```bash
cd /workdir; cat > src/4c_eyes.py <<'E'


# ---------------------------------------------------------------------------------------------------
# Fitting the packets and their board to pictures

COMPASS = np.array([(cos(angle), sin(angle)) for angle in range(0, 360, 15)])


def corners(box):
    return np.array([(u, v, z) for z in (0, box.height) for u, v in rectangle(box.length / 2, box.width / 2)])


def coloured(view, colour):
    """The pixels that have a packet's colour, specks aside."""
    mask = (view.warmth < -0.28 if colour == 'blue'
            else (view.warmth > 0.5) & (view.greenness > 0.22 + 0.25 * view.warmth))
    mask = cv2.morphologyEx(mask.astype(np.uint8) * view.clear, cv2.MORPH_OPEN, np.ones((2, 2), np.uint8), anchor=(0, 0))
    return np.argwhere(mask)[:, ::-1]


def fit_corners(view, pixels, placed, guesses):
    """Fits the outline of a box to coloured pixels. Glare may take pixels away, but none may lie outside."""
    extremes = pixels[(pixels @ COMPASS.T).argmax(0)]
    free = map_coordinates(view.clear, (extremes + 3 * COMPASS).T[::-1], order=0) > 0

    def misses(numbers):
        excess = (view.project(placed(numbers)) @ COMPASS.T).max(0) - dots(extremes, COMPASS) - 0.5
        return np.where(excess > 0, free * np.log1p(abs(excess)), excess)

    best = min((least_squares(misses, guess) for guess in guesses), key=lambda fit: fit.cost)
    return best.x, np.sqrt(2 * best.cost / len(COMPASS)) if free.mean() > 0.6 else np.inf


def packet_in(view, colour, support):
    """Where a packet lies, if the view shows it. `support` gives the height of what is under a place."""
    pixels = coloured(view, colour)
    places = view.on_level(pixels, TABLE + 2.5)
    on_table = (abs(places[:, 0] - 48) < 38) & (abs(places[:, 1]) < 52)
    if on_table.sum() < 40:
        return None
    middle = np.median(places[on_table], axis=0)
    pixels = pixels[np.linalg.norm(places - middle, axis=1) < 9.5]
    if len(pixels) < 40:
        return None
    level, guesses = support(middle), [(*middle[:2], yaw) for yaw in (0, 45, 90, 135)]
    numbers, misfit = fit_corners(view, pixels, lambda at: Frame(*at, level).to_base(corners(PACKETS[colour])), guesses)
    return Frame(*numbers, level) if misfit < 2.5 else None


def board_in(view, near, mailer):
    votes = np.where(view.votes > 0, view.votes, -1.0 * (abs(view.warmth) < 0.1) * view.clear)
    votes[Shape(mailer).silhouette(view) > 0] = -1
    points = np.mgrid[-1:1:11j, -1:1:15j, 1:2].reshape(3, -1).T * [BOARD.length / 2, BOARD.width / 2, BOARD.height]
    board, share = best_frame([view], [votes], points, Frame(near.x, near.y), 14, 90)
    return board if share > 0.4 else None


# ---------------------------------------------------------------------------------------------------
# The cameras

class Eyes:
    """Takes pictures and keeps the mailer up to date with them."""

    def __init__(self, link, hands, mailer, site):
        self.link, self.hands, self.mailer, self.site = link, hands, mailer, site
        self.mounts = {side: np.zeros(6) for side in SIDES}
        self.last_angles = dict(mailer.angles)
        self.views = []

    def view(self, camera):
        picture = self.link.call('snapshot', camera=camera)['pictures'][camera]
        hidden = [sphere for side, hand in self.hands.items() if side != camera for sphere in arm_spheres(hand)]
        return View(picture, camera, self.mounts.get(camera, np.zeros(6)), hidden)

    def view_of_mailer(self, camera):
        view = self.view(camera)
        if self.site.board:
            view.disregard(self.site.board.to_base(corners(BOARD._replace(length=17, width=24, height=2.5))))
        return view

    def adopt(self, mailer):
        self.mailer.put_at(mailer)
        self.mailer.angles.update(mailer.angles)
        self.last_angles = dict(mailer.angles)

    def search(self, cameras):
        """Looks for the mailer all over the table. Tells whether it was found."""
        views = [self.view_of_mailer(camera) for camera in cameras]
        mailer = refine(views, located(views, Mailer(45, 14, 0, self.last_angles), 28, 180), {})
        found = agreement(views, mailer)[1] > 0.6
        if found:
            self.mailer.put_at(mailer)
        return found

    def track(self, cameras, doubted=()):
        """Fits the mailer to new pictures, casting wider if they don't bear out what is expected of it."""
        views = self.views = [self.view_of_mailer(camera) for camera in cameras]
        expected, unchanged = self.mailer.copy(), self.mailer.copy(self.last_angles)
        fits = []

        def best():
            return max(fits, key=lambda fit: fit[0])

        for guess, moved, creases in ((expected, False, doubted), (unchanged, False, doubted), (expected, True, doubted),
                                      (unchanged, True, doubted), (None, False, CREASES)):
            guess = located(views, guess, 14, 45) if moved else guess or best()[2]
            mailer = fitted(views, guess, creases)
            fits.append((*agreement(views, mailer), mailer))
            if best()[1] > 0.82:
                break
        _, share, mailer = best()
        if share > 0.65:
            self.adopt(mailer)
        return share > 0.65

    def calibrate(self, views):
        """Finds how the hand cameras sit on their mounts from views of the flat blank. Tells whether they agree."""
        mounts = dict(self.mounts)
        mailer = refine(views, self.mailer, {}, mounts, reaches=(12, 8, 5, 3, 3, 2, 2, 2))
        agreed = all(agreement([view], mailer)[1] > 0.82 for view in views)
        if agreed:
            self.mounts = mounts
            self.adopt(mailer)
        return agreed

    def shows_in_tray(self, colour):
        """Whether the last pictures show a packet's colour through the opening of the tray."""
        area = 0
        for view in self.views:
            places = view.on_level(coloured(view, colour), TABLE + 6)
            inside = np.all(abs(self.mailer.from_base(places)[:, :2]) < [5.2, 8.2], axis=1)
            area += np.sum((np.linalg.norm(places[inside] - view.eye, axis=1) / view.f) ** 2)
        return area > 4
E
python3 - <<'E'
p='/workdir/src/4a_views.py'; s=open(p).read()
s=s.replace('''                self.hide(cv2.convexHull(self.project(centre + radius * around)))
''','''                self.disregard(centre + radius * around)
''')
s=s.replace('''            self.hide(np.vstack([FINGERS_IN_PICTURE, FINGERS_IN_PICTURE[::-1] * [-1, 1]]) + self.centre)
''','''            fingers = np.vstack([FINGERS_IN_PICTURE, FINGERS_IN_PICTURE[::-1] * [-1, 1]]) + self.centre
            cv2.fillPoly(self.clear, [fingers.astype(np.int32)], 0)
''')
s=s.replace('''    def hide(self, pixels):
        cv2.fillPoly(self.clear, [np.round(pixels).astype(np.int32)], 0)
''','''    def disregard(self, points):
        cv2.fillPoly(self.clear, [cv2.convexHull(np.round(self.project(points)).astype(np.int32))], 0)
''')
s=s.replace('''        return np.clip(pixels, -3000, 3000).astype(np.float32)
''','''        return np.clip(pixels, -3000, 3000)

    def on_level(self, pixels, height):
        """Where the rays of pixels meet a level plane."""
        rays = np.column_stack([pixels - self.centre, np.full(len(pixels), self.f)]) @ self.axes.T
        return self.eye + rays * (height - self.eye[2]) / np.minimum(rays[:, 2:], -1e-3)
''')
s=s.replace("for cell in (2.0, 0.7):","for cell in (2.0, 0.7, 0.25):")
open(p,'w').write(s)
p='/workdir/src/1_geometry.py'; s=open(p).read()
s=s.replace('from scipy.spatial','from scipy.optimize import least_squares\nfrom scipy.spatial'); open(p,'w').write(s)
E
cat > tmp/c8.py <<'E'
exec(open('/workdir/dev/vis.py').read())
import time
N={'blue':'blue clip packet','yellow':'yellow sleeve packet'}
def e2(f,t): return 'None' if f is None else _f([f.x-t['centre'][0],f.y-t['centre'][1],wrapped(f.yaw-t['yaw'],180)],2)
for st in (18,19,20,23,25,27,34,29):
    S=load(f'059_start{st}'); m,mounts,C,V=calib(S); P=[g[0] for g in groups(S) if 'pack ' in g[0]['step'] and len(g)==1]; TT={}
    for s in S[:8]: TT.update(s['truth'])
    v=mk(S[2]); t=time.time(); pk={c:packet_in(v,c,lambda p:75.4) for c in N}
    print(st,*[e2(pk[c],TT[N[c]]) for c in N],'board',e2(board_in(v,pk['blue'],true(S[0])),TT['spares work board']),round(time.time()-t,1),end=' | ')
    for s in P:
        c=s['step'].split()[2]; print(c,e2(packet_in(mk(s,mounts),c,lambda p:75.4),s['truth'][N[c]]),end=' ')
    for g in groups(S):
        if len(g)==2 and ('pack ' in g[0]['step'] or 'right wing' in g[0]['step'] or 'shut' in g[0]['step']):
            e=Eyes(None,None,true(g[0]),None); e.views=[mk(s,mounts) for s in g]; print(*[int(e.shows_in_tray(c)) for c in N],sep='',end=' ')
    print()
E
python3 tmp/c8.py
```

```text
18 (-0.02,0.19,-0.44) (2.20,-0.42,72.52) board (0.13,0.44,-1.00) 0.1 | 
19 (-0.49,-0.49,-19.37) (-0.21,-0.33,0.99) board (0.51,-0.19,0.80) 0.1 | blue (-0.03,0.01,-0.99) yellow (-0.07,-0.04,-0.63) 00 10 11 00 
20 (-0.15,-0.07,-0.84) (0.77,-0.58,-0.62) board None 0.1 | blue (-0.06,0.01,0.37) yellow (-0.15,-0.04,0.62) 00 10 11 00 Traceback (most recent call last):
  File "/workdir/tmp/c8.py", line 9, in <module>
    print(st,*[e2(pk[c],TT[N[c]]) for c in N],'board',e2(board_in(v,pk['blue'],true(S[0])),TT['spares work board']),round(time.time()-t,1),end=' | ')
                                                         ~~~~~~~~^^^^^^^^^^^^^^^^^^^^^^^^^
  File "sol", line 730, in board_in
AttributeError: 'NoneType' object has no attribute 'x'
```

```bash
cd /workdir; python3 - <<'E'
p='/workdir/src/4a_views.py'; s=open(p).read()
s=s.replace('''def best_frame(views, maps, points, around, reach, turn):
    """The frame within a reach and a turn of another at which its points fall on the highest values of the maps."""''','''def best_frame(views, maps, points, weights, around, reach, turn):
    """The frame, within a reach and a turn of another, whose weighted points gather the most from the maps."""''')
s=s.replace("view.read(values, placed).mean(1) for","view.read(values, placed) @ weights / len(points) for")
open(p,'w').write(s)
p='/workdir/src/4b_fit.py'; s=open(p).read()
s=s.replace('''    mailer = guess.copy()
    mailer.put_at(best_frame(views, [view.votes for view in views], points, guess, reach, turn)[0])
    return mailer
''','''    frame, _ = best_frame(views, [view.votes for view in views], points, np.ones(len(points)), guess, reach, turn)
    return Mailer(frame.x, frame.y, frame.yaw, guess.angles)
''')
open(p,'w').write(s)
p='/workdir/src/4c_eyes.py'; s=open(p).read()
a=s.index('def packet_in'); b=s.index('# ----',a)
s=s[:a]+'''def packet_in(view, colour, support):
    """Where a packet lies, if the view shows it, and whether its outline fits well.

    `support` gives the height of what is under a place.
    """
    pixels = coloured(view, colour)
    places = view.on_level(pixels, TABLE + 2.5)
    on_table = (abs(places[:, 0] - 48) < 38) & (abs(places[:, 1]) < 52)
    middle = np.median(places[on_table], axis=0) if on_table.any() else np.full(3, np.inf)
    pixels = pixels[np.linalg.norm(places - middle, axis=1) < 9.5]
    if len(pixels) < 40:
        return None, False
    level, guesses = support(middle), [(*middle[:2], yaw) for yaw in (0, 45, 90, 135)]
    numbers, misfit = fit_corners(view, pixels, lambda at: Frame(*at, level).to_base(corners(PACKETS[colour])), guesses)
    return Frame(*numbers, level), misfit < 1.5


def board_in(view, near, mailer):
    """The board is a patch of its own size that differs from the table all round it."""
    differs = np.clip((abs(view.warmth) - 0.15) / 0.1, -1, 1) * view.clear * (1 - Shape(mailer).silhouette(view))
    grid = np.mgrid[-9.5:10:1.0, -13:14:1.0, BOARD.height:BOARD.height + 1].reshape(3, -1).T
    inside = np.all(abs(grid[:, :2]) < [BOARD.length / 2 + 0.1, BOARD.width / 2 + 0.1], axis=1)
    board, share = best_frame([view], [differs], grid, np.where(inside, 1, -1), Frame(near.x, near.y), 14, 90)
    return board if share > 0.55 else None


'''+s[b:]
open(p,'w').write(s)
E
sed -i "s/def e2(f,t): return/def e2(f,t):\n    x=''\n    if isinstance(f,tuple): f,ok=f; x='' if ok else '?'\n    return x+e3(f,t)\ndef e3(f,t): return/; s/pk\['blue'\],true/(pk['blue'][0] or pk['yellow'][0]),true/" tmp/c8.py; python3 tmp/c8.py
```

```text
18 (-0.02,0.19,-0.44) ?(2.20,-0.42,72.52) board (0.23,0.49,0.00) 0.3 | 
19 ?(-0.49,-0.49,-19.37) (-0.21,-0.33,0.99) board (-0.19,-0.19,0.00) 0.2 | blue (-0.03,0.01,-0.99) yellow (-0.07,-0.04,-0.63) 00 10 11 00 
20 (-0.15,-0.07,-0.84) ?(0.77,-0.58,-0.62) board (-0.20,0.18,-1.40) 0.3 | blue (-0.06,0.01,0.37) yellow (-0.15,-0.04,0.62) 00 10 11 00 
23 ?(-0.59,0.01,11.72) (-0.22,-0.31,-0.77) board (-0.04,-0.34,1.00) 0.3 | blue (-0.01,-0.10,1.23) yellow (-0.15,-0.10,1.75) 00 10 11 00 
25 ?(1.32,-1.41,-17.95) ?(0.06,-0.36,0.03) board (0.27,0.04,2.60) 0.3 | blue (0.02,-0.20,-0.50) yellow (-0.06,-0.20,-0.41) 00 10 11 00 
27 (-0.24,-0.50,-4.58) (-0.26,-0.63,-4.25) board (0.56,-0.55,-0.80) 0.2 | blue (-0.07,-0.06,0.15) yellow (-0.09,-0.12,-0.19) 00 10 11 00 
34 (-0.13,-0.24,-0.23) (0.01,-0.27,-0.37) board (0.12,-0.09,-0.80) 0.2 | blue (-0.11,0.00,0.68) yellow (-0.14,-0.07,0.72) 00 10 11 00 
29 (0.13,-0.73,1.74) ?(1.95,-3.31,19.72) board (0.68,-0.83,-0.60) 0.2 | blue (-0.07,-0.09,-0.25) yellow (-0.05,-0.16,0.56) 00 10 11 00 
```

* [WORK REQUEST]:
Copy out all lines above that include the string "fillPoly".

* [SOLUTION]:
            cv2.fillPoly(self.clear, [fingers.astype(np.int32)], 0)
        cv2.fillPoly(self.clear, [np.round(pixels).astype(np.int32)], 0)
        cv2.fillPoly(self.clear, [cv2.convexHull(np.round(self.project(points)).astype(np.int32))], 0)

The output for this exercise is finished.